Ульрих быстро шел по темной пустынной улице, кутаясь в полы шерстяного плаща. Потрепанная временем и кое-где побитая молью ткань не могла защитить его могучую фигуру от пронизывающего ледяного ветра. Даже несмотря на то, что Ульрих давно привык к капризам северного края, по его телу пробегала дрожь всякий раз, когда на его город надвигалась очередная буря. И даже сейчас, когда до дома осталось рукой подать, он то и дело оборачивался на преследовавшую его тяжелую снежную тучу.
Город уже накрыла непроглядная белая пелена, когда Ульрих, наконец, свернул в знакомый переулок и, в несколько шагов преодолев расстояние до своего дома, толкнул плечом покрытую инеем дубовую дверь. Почти сразу за спиной раздался оглушительное завывание пролетевших по улице суровых снежных духов, грозя заморозить всякого, кто окажется на их пути. Ульрих облегченно выдохнул и смахнул с широких плеч подтаявший снег, скрип половиц сопроводил его в просторную гостиную.
Комната тонула в полумраке. С тех пор, как он покинул дом, камин почти прогорел, и в нем остались тлеть лишь несколько черных головешек.
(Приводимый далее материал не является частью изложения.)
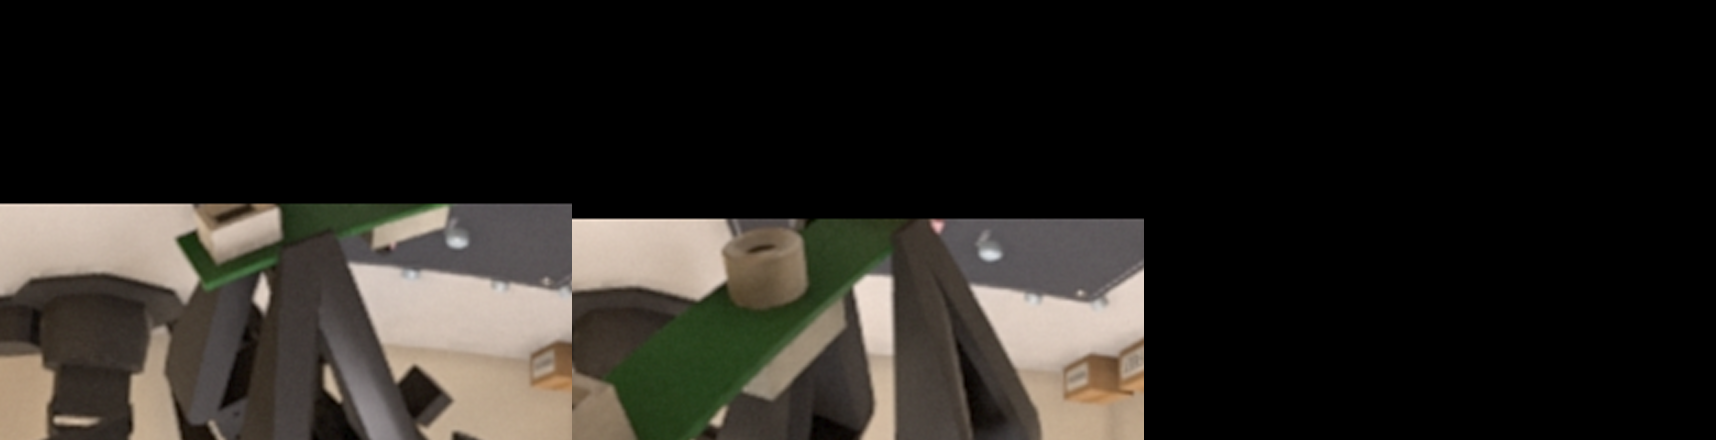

Ульрих недовольно цыкнул и, подкинув в камин несколько поленьев, бережно достал из-за пазухи бутыль с козьим молоком и маленький пушистый комочек, целиком помещающийся в его ладони. Он боязливо жался к большому пальцу Ульриха, дрожа всем маленьким тельцем, и жалобно мяукал.
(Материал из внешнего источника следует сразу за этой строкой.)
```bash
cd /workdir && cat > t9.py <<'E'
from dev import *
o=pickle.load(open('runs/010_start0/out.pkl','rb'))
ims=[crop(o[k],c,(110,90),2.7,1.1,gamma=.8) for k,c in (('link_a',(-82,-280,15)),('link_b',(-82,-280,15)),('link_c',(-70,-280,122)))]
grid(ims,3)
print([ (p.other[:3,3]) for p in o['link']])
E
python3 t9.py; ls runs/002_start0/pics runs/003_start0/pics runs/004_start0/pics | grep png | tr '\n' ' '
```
- Эх ты, мелюзга, - Ульрих принес из кухни блюдце и, наполнив его молоком, подтолкнул к еде найденыша. Малыш чихнул и с громким причмокиванием принялся лакать спасительное снадобье.
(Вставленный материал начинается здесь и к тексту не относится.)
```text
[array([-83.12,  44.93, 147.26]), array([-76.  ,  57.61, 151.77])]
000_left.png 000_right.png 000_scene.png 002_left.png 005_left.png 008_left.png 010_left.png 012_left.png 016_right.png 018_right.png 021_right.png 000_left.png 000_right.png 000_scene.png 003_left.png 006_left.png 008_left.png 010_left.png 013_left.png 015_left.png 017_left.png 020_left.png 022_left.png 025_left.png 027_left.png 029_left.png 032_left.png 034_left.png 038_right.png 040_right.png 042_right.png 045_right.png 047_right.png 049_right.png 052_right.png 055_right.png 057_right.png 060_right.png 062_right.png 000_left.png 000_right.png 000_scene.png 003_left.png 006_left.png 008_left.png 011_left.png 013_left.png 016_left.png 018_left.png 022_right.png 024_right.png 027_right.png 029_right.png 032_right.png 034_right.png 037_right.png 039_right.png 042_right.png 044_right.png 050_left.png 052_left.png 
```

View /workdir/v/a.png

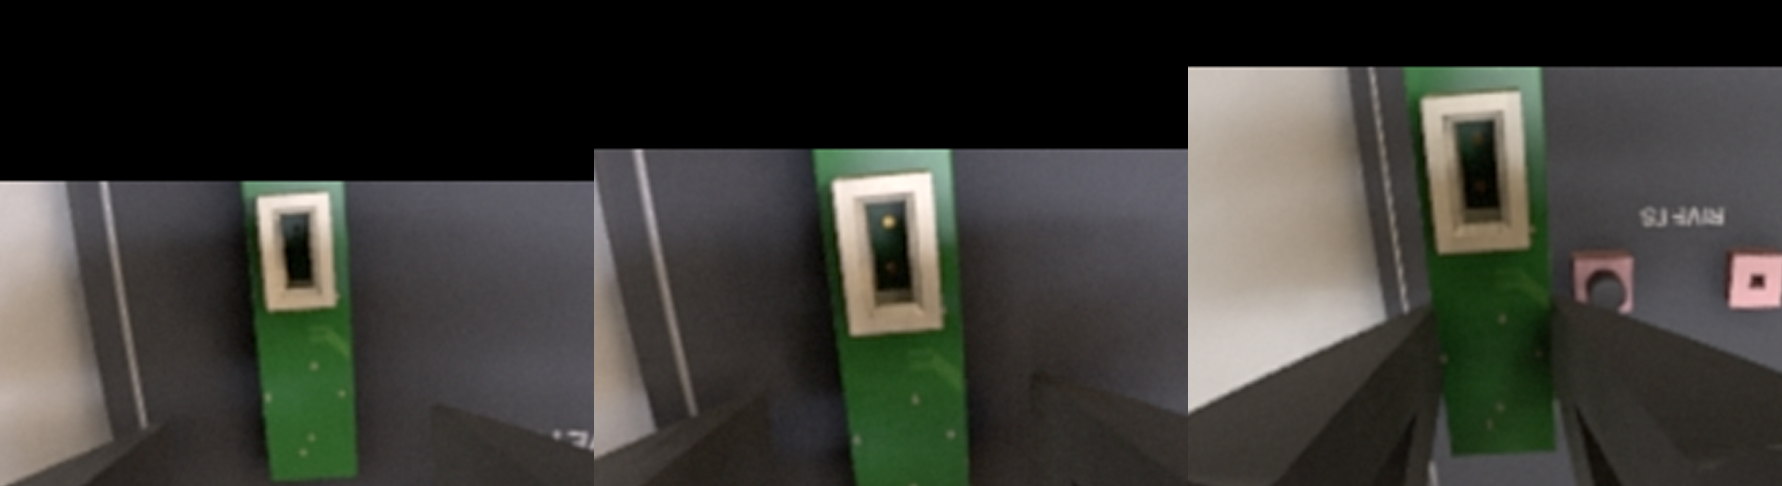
Спустя час Ульрих сидел в громоздком кресле и невидящим взглядам смотрел на танец разгоревшегося в камине пламени. Его пальцы перебирали белый пушистый мех урчащего от удовольствия котенка, и это тихое мурлыканье заглушало свирепый гул разбушевавшейся за окном вьюги, как и в его душе тихое счастье от обретения друга вытесняло холодный гул столь долгого одиночества.